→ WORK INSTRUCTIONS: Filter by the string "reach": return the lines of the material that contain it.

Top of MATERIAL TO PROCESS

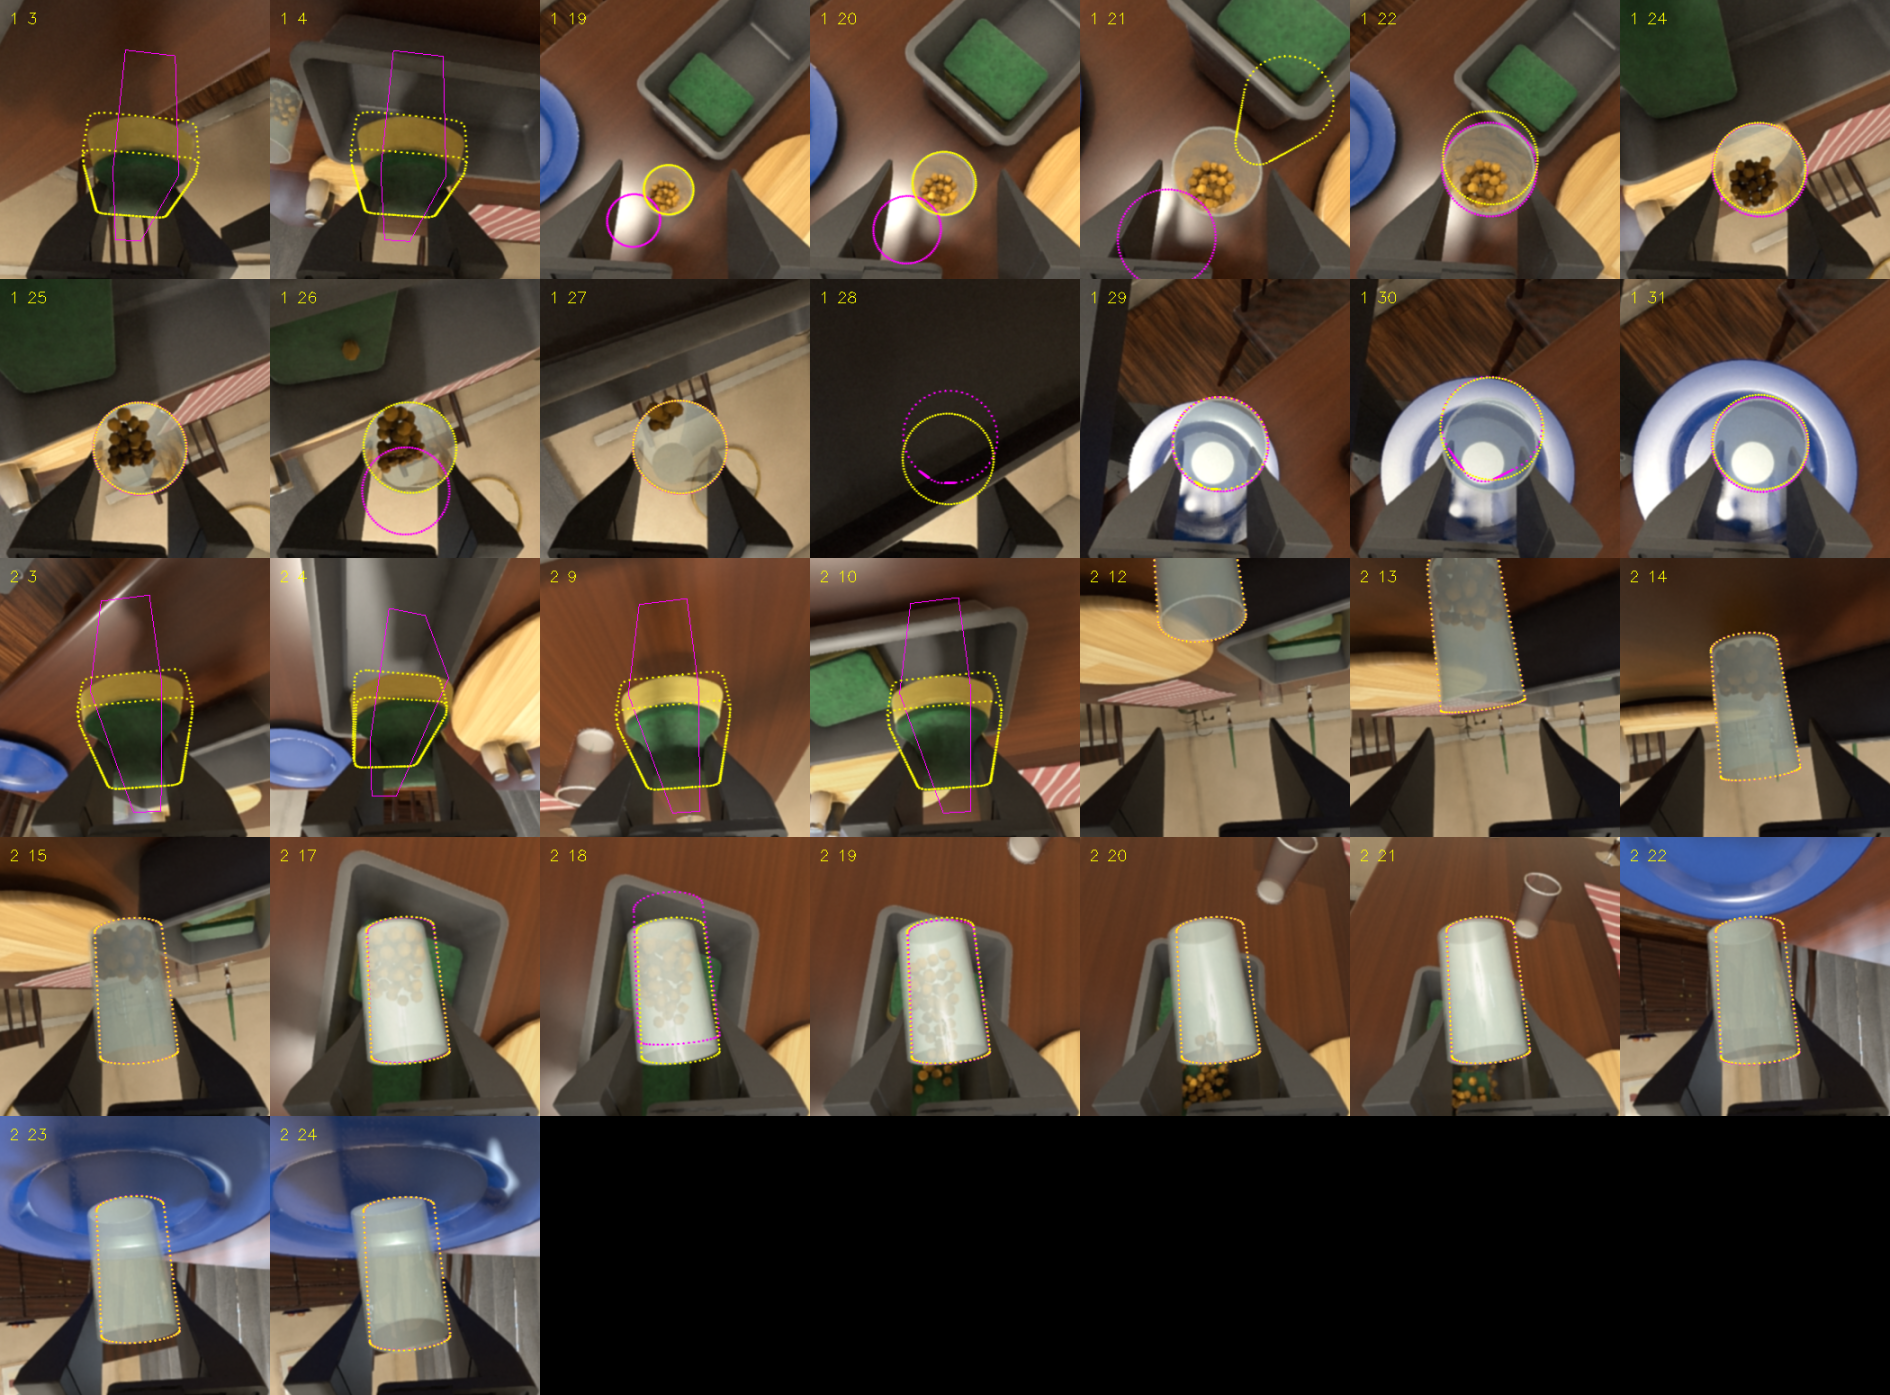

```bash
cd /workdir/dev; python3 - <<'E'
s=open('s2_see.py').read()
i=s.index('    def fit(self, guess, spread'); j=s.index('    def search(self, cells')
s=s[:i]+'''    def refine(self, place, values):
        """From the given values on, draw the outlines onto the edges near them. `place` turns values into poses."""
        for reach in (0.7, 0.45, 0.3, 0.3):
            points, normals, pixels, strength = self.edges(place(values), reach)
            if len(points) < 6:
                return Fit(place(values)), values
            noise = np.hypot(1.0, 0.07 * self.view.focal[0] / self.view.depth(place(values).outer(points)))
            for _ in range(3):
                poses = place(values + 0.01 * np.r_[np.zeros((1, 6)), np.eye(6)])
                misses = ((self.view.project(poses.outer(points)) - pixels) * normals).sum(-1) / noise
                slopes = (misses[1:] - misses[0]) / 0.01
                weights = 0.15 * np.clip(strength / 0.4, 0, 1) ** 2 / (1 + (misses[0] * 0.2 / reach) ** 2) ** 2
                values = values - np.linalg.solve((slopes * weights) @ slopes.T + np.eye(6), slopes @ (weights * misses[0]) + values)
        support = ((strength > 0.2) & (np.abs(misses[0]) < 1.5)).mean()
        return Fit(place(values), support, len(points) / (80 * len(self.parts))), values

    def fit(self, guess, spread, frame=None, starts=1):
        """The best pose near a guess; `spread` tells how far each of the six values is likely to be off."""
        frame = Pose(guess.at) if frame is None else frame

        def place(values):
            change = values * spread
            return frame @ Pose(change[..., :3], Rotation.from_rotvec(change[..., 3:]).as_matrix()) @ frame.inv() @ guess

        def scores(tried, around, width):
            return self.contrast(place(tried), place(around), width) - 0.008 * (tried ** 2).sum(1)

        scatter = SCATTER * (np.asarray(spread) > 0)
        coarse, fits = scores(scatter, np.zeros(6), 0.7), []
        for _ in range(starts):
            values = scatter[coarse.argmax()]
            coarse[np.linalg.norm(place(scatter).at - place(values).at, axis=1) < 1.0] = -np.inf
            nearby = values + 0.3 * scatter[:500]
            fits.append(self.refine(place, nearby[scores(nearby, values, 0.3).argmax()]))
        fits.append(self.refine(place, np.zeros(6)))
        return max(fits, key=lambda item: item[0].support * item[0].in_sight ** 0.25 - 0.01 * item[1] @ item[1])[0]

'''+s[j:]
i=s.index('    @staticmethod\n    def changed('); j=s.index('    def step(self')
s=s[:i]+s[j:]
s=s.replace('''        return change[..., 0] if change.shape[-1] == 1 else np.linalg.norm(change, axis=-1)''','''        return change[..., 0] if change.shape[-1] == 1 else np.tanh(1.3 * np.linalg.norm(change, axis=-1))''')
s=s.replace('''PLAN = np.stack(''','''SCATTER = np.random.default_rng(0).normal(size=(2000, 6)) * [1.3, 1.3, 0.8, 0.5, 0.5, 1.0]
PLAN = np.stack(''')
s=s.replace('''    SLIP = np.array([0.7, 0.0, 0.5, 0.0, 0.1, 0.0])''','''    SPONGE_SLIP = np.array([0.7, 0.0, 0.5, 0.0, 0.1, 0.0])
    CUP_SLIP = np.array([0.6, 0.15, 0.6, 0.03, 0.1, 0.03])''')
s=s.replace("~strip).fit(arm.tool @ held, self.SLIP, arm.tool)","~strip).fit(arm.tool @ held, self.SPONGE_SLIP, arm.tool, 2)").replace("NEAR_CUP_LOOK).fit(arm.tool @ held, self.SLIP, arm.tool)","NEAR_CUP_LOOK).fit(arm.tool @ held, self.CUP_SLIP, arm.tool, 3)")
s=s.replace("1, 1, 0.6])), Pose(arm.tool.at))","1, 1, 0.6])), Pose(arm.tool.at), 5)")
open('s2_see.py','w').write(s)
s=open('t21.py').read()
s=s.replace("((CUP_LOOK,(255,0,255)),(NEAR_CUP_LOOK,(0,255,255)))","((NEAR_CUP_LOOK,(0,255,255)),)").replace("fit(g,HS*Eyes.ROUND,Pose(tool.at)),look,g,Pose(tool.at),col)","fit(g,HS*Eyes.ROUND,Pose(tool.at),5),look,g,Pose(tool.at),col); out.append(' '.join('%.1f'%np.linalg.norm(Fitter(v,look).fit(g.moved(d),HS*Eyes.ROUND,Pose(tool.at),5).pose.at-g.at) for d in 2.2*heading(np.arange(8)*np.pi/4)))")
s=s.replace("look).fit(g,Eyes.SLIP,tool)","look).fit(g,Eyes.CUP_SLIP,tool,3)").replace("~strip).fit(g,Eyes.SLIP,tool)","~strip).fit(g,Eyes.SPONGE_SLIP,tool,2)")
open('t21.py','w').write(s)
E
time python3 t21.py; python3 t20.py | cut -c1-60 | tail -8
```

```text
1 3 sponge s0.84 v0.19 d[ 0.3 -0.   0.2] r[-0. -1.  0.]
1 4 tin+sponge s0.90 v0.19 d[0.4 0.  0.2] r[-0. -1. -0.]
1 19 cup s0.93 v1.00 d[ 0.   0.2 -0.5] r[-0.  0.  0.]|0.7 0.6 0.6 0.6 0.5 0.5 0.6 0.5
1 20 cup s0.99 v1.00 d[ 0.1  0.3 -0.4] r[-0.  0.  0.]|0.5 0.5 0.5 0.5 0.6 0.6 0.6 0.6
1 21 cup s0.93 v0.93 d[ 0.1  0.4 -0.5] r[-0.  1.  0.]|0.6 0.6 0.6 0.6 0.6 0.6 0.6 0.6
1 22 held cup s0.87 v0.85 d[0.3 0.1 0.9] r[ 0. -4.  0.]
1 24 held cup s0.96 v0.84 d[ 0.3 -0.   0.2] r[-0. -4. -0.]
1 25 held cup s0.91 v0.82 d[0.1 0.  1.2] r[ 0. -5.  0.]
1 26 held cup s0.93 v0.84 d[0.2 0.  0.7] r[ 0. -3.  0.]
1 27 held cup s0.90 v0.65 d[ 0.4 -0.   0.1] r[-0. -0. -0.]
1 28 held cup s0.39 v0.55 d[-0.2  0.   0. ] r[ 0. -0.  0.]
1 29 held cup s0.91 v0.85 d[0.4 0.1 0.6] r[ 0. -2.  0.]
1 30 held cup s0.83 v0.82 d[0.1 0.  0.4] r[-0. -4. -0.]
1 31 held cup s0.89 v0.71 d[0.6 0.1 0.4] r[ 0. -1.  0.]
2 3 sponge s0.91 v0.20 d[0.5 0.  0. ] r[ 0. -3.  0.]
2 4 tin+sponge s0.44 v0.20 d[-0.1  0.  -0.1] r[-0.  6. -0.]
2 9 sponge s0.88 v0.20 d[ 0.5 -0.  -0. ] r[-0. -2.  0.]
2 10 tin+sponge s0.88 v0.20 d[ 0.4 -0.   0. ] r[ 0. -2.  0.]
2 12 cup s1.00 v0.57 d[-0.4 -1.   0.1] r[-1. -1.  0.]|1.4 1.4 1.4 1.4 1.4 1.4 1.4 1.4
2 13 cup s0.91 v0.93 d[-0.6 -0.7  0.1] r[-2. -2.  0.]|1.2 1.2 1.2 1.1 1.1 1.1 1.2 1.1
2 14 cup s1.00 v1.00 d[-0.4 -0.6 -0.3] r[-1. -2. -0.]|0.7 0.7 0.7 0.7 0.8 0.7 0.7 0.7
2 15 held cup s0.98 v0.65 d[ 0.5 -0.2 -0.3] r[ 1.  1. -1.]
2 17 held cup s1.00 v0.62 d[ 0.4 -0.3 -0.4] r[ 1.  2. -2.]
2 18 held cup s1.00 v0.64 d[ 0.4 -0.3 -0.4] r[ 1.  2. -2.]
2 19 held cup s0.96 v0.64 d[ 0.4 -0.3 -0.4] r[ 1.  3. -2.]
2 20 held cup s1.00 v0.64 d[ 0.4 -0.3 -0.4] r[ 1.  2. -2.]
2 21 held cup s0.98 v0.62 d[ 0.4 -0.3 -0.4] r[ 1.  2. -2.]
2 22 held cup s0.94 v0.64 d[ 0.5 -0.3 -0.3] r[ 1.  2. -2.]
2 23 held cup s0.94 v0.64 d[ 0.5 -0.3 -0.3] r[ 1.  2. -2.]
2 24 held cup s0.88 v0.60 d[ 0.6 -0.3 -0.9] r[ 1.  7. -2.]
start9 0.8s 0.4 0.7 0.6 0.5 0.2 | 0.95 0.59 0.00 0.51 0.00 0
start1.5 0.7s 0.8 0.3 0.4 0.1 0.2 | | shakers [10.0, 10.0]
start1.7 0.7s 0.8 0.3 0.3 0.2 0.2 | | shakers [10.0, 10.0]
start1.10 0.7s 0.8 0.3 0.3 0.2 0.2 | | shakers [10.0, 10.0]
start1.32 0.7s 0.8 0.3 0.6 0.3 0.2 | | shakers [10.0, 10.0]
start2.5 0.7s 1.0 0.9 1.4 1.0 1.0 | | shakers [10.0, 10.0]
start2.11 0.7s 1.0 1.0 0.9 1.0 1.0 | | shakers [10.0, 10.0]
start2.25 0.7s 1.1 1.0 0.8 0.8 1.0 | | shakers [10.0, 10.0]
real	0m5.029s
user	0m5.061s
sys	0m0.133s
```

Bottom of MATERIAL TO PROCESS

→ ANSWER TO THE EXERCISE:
        for reach in (0.7, 0.45, 0.3, 0.3):
            points, normals, pixels, strength = self.edges(place(values), reach)
                weights = 0.15 * np.clip(strength / 0.4, 0, 1) ** 2 / (1 + (misses[0] * 0.2 / reach) ** 2) ** 2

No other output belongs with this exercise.